Currency rules need reform, not tinkering

The real estate organisation REHAB has criticised the government’s proposed U-turn on rules that allow undisclosed money to be legalised through investment in the real estate sector and payment of a 10% penalty tax.

It is worth noting that the chair of the National Board of Revenue has  stated that such initiatives which allow so-called black money to be ‘whitened, ’  should be expanded to other sectors to bring  economic benefits.

According to the Global Financial Integrity Report 2013, from 2009-2013, more than Tk2,098 crore was whitened in Bangladesh, against which the NBR received Tk279.29 crore in taxes

These amounts are small compared to the report’s annual estimate of $1.6bn in illicit financial flows from Bangladesh.
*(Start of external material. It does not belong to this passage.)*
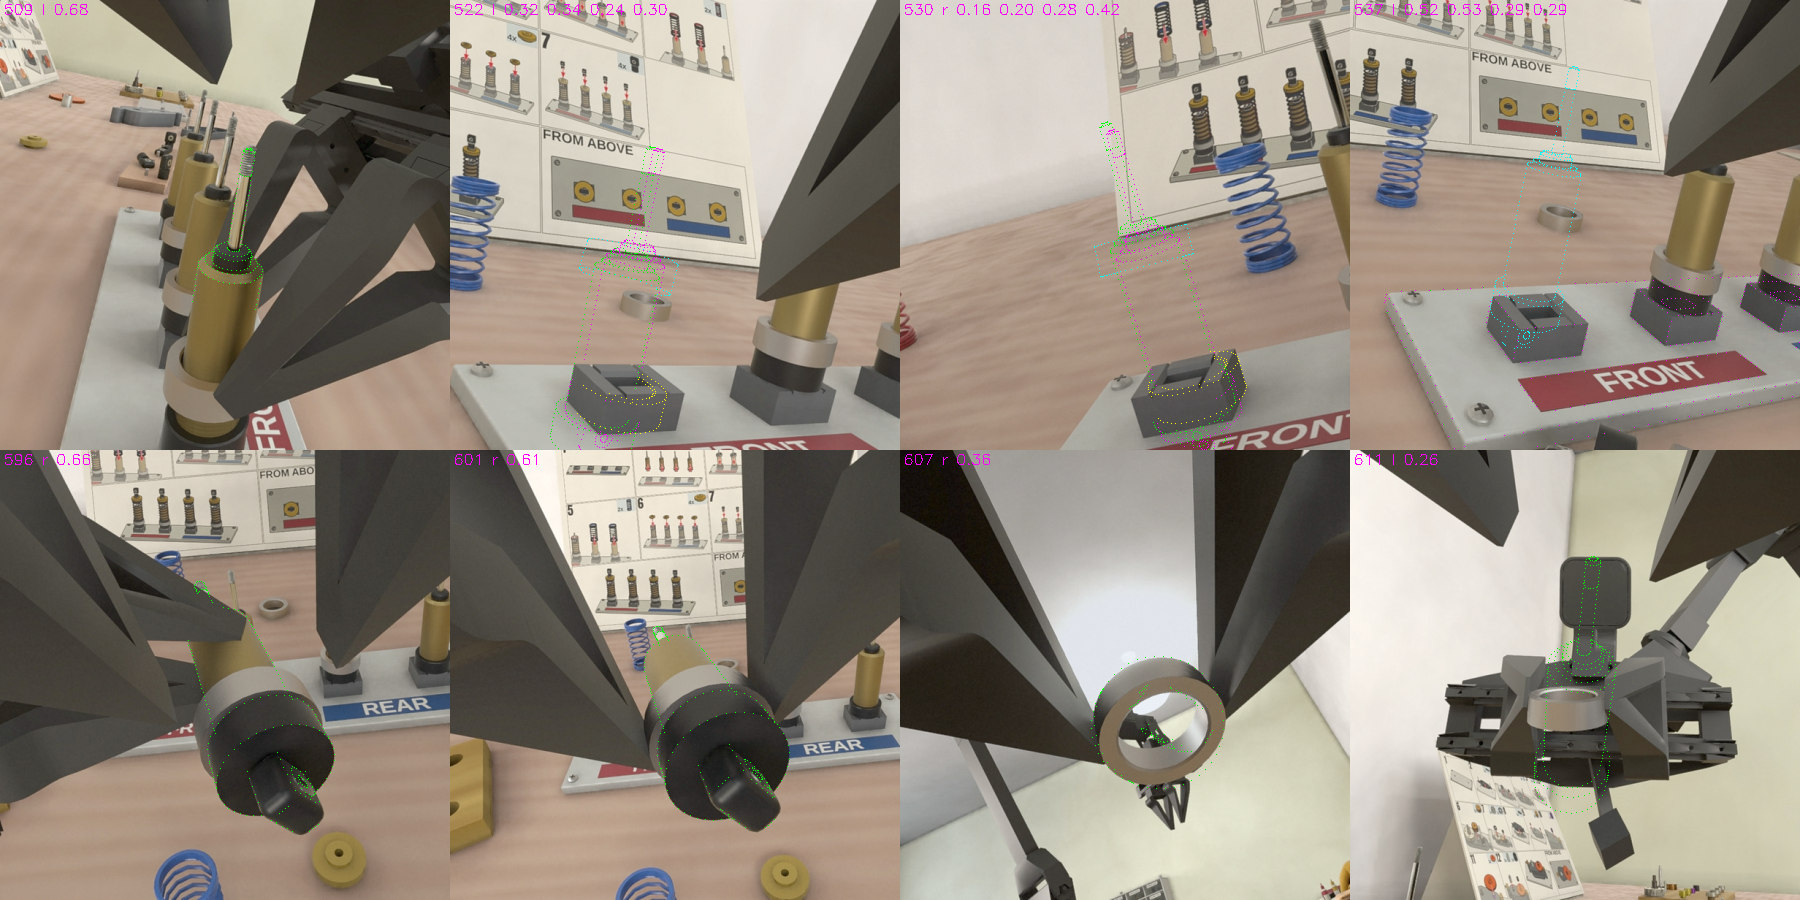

It is apparent that though there is a fair case for continuing and expanding such initiatives, they probably do little to alleviate the overall loss of capital.

The best way to end the problems caused by the large amount of undisclosed money in the economy, is to simplify taxation and currency exchange rules, so there is no incentive to hide capital and income.

To operate efficiently, a modern economy requires people to be able to spend their own legally earned money as they see fit best, without being constricted by onerous conditions.

Outdated restrictive rules only worsen the problems of corruption and money laundering while holding back investment in the economy.

We should move towards deregulating currency controls completely as a means to ending perverse incentives and attracting more capital for investment.